Philip Levine became mayor that year and began to install pumps, drainage pipes, and backflow preventer valves. Then the city began a program of raising streets to a minimum of 3.7 feet, which meant a lift of two feet for many streets. The cost of the program was $400 million, paid for locally, and many of the streets that flooded are no longer doing so. “At best, the new system only bought select areas of Miami Beach 40 to 50 years without sunny day flooding, but, locally, it felt like a step in the right direction,” says King.

During this time, Dover Kohl led a planning effort for the city’s North Beach (NoBe) area, a 1,100-acre plan that sets the stage for higher construction standards to withstand sea-level rise—while strengthening defenses like sea walls, mangrove islands, and barrier beaches. Miami Beach continues to raise streets and adapt to climate change. Although the city may eventually succumb to rising seas, that time may be a long way off. The Netherlands, for example, has been winning a battle with the sea for centuries.

Receiver cities

Cities that are less in harm’s way may be impacted in other ways, as shown by Hammond, Louisiana, which is located 45 miles northwest of New Orleans. Dover, Kohl was hired by Hammond to write a plan and code for the city in 2009, when it was experiencing post-Katrina growth.

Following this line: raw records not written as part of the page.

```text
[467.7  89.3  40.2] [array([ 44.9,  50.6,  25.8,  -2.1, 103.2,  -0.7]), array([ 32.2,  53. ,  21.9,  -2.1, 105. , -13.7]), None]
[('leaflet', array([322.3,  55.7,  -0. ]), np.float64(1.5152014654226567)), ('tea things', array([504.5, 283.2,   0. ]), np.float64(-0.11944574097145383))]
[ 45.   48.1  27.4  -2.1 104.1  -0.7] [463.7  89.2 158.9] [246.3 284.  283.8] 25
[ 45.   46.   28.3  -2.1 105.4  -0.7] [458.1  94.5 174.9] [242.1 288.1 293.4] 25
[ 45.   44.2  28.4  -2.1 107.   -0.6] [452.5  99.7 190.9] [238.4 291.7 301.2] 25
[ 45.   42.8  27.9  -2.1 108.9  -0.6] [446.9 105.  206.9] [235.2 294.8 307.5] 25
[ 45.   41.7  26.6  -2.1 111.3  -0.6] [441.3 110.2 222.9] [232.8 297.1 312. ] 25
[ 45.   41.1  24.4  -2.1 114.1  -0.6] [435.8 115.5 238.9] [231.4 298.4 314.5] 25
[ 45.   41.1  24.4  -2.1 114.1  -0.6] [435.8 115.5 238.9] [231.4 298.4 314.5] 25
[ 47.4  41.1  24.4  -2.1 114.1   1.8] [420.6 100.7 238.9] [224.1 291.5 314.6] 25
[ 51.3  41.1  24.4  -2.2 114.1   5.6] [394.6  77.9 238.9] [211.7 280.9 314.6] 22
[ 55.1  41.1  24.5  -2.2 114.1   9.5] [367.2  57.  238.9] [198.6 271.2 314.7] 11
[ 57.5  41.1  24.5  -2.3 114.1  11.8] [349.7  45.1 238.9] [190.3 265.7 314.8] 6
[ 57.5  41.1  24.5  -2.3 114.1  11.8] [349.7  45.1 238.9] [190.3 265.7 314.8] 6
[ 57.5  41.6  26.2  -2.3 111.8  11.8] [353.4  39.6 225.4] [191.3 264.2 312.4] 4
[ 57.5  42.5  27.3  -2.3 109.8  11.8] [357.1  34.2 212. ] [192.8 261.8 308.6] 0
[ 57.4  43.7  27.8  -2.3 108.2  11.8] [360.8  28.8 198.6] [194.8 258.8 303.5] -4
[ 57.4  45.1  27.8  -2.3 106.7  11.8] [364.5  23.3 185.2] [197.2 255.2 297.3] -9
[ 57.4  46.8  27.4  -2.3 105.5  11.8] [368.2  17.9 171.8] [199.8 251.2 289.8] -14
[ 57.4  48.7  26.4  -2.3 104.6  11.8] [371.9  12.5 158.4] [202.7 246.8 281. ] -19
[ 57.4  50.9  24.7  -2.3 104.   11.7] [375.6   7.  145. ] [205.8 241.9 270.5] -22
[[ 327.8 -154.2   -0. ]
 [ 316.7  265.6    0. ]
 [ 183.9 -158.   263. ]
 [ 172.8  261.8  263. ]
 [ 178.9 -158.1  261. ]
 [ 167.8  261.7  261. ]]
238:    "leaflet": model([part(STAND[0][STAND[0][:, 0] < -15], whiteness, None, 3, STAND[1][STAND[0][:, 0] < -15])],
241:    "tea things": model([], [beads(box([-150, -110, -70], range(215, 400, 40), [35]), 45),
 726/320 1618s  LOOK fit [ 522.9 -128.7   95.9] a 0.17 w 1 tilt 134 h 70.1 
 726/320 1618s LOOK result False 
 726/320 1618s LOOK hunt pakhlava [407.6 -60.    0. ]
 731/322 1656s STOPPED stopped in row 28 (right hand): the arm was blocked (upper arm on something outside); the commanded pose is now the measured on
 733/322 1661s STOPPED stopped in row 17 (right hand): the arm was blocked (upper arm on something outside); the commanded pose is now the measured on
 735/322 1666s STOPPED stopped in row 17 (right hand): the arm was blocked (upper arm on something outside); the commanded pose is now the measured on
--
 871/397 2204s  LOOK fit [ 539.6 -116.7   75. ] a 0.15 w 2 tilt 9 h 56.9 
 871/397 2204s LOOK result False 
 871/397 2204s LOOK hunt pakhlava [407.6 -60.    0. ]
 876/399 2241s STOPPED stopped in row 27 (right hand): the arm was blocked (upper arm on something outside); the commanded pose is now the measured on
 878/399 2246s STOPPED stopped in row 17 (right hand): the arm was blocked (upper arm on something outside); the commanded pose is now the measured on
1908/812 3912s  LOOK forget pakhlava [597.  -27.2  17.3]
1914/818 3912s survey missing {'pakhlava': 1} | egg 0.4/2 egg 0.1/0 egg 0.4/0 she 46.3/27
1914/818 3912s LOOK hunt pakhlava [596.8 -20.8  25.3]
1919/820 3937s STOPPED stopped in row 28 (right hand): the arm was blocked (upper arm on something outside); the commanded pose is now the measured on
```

Located 45 feet above sea level, Hammond is what some call a “receiver city,” because it is poised to grow in the event that people relocate away from low-lying coastal cities or places with other climate problems. Receiver cities often have to rethink their growth patterns to accommodate potential migrants.

Hammond’s form-based code (FBC) is designed to promote new urban development downtown, allow for growth in “missing middle” housing types in residential neighborhoods, and enable the transformation of single-use commercial corridors into mixed-use places.

In the 10 years since the plan was adopted, Hammond’s growth has returned to normal, as the immediate impact of Katrina and subsequent storms has faded. Its downtown has transformed and missing middle housing like accessory dwelling units are being built in residential neighborhoods. 

“Thanks in large part to historic tax credits and façade grants recommended by the plan, 90 percent of historic buildings in Hammond are now occupied,” King writes. Plans to bring mixed-use to commercial corridors has only marginally succeeded, with the construction of a few multifamily buildings with improved urban design. If and when Hammond once again receives climate migrants, these areas could accommodate considerable affordable housing for the rising population.

Because of the added challenges of addressing a worldwide issue with local implications, planners may be tempted to ignore climate change. I was surprised to learn that the first draft of a Dover Kohl plan for revitalizing Panama City, Florida, after Hurricane Michael (2018) did not directly address climate change or rising sea levels. A Strategic Vision for Panama City’s Historic Downtown and its Waterfront won a CNU Charter Award in 2020, partly for its frank discussion of 2100 sea-level scenarios. The planners were encouraged to ignore the issue, but eventually tackled it head-on after soul-searching. The plan is much stronger for it.

King examines this topic from many angles. Other stories from The Climate Planner focus on inland communities that may be dealing with heat-related stresses to people and landscape, or water issues. Near the end of the book, King outlines a step-by-step process of how to co-author a climate change plan. This quick guide will come in handy for planners authoring plans in an era of rising global temperatures.

Whether you read the book cover-to-cover or use it as a handy reference or both, The Climate Planner is an important addition to the bookshelf of urban planners and designers.